OSIsoft Releases High Availability Version of the PI System

Jan. 9, 2007
OSIsoft has announced the release of a High Availability (HA) PI System, a significant update to the company's enterprise class real-time historian platform

OSIsoft has released a High Availability (HA) PI System, a significant update to the company's enterprise class real-time historian platform. This unified release meets the demands of organizations that depend on the availability of operational data and introduces a boost in protecting data by providing fault-tolerant software that delivers interface failover, buffering, PI Server replication and SDK services.

The PI System is fundamental to the operational strategy of global leaders in manufacturing, energy, utilities and other process industries where access and visibility into mission-critical data is paramount to the success of many initiatives including compliance, energy management and performance improvement.

"Depending on the style of manufacturing, real-time event definition and monitoring may be critical to your composite application. While a failed business transaction can usually be detected and corrected at a later point, long-term damage to assets, brand, and loss of life can result if critical manufacturing events aren't sensed and responded to in a timely manner," said Colin Masson, in the October 2006 AMR Research article 'SOA on Steroids: The Reality of Manufacturing Composite Applications.' "It's no coincidence that data historians have reemerged as a critical foundational element of emerging manufacturing SOAs. This new generation of data historians do much more than aggregate, compress, archive, and trend real-time data. Today they are huge (and sometimes distributed) state detection machines, designed for complex definition and real-time evaluation of complex events."

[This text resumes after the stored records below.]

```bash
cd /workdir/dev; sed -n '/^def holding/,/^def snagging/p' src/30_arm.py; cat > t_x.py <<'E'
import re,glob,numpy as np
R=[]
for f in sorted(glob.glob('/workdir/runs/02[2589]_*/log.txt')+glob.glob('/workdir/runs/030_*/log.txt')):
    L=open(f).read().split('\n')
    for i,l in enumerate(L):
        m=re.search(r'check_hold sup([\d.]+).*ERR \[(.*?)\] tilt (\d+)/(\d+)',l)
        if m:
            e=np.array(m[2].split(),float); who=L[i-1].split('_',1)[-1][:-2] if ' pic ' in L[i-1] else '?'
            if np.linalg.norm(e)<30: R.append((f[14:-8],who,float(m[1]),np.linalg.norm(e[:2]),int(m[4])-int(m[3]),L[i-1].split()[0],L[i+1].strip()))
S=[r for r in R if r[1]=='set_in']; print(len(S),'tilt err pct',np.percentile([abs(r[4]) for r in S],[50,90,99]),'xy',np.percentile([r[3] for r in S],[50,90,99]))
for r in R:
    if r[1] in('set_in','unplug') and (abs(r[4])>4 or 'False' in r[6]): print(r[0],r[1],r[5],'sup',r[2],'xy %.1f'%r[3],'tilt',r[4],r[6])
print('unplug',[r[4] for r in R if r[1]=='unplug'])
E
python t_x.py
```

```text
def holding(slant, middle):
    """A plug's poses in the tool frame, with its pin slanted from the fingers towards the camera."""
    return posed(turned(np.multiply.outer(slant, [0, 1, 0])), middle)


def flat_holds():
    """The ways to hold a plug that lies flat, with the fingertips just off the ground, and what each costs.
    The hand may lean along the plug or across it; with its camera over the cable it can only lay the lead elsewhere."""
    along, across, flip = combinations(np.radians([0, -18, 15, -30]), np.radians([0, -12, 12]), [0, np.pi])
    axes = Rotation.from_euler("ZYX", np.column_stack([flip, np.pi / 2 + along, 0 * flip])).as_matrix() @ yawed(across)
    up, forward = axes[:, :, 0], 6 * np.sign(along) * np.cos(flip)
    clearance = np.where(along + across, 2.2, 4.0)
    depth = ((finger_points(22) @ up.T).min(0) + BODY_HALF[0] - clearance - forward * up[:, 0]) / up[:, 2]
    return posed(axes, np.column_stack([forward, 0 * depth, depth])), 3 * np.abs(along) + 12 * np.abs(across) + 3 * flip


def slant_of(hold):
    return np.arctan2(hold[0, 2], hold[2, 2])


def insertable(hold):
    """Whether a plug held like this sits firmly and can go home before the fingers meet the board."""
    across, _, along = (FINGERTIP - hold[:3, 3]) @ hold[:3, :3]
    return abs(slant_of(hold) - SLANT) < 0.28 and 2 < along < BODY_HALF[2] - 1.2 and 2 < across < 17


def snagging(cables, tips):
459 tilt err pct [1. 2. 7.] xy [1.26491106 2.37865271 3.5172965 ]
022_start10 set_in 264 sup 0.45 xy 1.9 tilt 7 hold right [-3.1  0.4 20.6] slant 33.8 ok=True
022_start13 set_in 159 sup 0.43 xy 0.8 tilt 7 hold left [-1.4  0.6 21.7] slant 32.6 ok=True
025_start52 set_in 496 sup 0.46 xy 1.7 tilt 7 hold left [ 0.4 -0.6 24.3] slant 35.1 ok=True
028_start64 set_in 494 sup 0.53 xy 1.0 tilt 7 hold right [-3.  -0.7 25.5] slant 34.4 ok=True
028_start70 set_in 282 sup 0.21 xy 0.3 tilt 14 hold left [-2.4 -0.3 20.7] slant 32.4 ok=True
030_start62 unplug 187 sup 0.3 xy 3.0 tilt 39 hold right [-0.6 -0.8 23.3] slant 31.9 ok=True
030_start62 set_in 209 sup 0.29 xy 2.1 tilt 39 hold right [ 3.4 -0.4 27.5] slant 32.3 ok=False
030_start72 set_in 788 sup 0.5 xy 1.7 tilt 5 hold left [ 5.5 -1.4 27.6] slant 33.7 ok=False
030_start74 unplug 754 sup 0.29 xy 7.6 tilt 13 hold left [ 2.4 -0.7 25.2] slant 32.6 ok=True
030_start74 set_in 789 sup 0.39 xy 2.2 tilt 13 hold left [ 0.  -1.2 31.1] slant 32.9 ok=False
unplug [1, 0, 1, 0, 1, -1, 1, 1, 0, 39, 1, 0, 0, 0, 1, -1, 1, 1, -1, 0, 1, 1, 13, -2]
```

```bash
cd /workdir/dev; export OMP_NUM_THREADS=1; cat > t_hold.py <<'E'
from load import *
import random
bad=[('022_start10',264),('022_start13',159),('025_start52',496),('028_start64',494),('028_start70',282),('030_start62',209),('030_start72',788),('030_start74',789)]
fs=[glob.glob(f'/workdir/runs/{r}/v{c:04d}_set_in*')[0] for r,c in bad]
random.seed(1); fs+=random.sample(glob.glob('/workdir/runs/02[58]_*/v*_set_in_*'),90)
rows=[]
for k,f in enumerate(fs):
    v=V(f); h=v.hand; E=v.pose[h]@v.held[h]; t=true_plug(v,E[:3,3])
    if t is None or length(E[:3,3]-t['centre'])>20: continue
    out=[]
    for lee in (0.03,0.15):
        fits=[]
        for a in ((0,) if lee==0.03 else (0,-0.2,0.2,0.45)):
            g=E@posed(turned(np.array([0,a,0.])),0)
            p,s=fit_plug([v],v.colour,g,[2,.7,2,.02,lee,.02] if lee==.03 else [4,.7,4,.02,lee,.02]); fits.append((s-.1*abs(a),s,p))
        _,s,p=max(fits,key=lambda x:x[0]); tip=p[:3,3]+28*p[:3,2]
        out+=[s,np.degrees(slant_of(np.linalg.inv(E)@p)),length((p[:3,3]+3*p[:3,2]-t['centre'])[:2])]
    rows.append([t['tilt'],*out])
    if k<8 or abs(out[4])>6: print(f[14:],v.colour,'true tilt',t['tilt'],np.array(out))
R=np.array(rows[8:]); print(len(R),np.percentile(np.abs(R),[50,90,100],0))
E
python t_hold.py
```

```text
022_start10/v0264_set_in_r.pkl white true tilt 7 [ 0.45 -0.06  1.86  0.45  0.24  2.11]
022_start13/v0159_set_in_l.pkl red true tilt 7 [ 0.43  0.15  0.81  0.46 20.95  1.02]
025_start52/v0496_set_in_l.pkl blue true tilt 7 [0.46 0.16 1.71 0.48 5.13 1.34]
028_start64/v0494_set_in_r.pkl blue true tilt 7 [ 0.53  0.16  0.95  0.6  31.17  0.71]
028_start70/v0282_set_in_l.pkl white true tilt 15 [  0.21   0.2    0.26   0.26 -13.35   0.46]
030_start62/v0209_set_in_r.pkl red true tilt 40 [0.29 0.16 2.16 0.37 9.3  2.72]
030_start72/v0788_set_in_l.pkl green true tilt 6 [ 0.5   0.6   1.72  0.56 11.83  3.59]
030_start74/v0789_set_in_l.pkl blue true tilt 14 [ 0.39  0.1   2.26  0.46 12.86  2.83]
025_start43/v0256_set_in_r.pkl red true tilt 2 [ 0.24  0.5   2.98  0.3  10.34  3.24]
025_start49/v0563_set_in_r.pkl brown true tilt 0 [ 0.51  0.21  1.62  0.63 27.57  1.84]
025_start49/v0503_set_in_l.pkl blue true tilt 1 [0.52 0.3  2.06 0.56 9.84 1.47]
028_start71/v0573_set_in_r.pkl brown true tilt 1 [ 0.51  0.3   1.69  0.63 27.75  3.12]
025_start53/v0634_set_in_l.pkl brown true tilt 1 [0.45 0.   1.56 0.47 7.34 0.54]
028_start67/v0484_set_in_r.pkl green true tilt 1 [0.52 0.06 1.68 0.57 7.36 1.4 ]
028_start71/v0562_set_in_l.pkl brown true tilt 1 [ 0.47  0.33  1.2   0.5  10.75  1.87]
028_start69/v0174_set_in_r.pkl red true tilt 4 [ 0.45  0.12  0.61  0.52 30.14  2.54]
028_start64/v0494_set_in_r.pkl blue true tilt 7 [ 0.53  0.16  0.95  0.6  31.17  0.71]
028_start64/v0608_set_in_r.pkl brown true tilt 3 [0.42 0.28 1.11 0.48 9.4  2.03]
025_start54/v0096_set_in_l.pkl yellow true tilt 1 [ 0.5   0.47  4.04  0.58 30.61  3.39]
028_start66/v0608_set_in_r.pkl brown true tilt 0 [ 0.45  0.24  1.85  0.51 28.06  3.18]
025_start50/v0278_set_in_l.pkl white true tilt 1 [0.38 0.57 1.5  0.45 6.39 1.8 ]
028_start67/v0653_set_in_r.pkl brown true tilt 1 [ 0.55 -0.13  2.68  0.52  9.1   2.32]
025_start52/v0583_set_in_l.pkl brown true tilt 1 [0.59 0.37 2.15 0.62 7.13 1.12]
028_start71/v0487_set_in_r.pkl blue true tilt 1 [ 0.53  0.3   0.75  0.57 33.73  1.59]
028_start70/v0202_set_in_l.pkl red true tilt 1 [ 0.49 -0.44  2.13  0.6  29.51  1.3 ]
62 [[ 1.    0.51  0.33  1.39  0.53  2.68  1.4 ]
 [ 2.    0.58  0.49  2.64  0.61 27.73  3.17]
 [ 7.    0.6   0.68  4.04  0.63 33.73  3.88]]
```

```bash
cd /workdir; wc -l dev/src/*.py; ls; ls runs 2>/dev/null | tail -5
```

Even in a simple configuration, there are unavoidable conditions that can trigger data loss or render data inaccessible. While the PI System can prevent data loss during planned maintenance, lack of access to data during a maintenance period may be unacceptable for the end user who depends on timely access to that data. Unplanned downtime represents another potential source of data loss. Cables become exposed, network issues occasionally surface and other situations may arise that can bring down a system momentarily or until such time as a failure is detected and repaired. With the HA release, there is greater assurance that data will always be gathered, stored and available to everyone across the organization. Existing OSIsoft customers can upgrade from PI to PI HA using point-and-click tools that leverage existing operational investments and infrastructure.

Within the release, primary technical advances include:

  • PI Server replication
  • Redundant PI Servers including a primary and one or more secondary servers, together referred to as a "collective." The PI server configuration tables will be replicated across the collective.
  • Interfaces -- All interfaces will write time-series data directly to members of the collective, buffering data temporarily for those unable to receive it for a period of time and assuring that time-series data stored in each archive is an exact duplicate of the others.
  • Fail-over-Changes to the PI interface design to accommodate HA include the ability to have a pair of PI interface nodes connected to a PI Server or to the collective. If the primary interface node fails to deliver data to the PI Servers, it will fail-over to the secondary PI interface to run in "hot" standby mode. PI interfaces can now be started without a connection to the PI server.